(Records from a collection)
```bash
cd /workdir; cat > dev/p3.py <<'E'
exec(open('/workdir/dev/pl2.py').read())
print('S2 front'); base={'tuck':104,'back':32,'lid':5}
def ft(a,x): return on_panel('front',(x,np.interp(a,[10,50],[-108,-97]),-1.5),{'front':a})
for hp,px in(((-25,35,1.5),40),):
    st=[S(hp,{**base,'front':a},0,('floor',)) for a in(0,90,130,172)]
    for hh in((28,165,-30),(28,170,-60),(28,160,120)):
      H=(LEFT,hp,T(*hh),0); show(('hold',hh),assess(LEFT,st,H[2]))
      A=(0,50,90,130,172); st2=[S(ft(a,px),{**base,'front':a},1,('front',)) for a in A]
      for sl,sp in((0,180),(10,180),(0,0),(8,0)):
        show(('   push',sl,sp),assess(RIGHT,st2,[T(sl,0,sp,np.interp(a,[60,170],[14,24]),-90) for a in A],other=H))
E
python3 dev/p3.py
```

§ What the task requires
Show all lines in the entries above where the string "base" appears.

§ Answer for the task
print('S2 front'); base={'tuck':104,'back':32,'lid':5}
    st=[S(hp,{**base,'front':a},0,('floor',)) for a in(0,90,130,172)]
      A=(0,50,90,130,172); st2=[S(ft(a,px),{**base,'front':a},1,('front',)) for a in A]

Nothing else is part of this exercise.